Polish rabbi (1874–1941)

Rabbi Ben Zion Halberstam (1874–1941) was the second Rebbe of Bobov. Known as the Baal Kedushas Tzion, he was murdered by the Nazis in 1941.

==Biography==
Halberstam was born in Bukowsko in 1874. His father was Shlomo Halberstam (1847–1905), the first Rebbe of Bobov, and a scion of the Divrei Chaim of Sanz. Upon his father's death, Halberstam succeeded him as Rebbe. He authored a commentary on the Torah called Kedushas Tzion.
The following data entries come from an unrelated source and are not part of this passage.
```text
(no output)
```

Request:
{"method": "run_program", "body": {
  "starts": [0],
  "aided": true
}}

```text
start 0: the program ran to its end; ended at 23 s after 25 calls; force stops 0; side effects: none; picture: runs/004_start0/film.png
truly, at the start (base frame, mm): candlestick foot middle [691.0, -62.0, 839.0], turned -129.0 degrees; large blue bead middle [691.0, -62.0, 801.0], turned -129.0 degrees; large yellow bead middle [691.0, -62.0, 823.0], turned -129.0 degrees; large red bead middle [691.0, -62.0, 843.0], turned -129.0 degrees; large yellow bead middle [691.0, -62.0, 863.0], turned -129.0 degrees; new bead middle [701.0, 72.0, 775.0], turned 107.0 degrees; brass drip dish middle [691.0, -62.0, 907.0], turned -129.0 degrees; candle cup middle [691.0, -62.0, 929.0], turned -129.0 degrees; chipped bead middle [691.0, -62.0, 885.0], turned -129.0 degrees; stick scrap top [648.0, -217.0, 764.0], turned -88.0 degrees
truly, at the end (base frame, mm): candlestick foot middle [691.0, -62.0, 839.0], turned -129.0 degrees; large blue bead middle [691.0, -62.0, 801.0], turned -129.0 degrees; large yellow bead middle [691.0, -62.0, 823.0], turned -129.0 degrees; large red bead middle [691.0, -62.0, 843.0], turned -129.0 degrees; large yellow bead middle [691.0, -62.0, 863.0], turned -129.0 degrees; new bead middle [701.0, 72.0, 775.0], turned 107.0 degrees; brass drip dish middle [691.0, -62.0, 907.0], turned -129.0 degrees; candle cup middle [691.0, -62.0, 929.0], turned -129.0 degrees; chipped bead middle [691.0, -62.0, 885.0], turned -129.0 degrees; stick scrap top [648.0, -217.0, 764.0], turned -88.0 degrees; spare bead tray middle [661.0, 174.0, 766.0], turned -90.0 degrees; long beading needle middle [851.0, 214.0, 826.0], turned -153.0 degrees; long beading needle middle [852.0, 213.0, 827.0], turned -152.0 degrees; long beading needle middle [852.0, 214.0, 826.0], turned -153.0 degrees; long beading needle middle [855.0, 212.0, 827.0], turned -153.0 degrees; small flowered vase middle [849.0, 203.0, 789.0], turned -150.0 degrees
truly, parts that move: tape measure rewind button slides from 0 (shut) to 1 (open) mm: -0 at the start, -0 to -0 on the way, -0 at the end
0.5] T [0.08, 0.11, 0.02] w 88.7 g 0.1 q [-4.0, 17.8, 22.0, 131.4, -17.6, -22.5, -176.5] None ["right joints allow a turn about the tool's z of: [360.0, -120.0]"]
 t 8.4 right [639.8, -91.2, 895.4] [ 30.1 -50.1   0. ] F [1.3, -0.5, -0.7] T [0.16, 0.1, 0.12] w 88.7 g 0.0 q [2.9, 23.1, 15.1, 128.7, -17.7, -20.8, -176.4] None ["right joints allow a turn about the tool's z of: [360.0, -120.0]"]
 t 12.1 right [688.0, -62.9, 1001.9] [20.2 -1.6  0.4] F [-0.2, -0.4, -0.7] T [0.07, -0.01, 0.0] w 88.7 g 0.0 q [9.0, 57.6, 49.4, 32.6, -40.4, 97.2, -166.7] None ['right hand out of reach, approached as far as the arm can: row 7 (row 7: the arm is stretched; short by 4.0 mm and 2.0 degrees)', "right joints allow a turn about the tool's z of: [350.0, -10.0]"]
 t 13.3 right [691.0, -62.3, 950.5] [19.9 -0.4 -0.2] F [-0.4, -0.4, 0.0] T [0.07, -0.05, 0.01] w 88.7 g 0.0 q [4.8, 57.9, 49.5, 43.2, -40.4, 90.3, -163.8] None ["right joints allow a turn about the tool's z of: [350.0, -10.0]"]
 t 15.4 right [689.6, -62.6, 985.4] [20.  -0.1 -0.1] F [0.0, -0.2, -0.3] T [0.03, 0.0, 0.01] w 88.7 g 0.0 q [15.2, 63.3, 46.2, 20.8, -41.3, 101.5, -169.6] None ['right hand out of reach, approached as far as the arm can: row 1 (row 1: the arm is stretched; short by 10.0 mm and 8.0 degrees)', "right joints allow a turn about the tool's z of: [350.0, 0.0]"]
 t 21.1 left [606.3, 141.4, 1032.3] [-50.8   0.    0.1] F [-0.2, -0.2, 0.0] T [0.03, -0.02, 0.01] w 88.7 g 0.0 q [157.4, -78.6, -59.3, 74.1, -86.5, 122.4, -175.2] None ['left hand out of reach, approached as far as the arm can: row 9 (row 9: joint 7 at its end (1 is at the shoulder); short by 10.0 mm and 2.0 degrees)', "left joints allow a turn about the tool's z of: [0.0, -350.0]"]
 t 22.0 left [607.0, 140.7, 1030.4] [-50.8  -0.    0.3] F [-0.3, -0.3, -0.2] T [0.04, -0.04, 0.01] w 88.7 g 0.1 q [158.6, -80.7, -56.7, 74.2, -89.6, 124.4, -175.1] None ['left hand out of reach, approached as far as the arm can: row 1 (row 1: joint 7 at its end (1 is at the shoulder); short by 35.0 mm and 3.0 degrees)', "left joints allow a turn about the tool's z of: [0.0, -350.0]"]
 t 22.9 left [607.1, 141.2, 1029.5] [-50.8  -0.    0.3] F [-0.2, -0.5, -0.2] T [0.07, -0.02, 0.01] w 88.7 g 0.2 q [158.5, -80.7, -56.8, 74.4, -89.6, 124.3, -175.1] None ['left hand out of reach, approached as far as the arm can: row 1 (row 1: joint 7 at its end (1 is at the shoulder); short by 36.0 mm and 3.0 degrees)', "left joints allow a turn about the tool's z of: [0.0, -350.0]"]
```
Lwów, where Halberstam then lived, fell under Nazi control in July 1941. For about a month, Halberstam hid in a room the door to which was secretly blocked by a large bookcase. A friend convinced him to come out of hiding, on the theory that the Germans were harsher to people who were found hiding. The friend also argued that the Germans would honor Halberstam’s official papers that declared he was a foreign resident. On Friday, July 25, he left his place of hiding and established himself openly in a separate room in the apartment. Early that same morning, groups of peasants from nearby villages began to flow into Lwów. They assembled on the premises of police stations; setting out from there to the streets accompanied by Ukrainian policemen, they assaulted any Jew whom they encountered with clubs, knives and axes. Groups of Jews were taken to the Jewish cemetery and murdered brutally. A roundup of Jews from their homes, coupled with looting, began in the afternoon. The proportion of Jewish intellectuals was high. Ukrainian police circulated in groups of five and consulted prepared lists. The pogrom was known as the "Petliura Days" in commemoration of Symon Petliura. For three days, Ukrainian mobs went on a rampage through the Jewish districts of Lwów. They took groups of Jews to the Jewish cemetery and the Lunecki prison and shot them.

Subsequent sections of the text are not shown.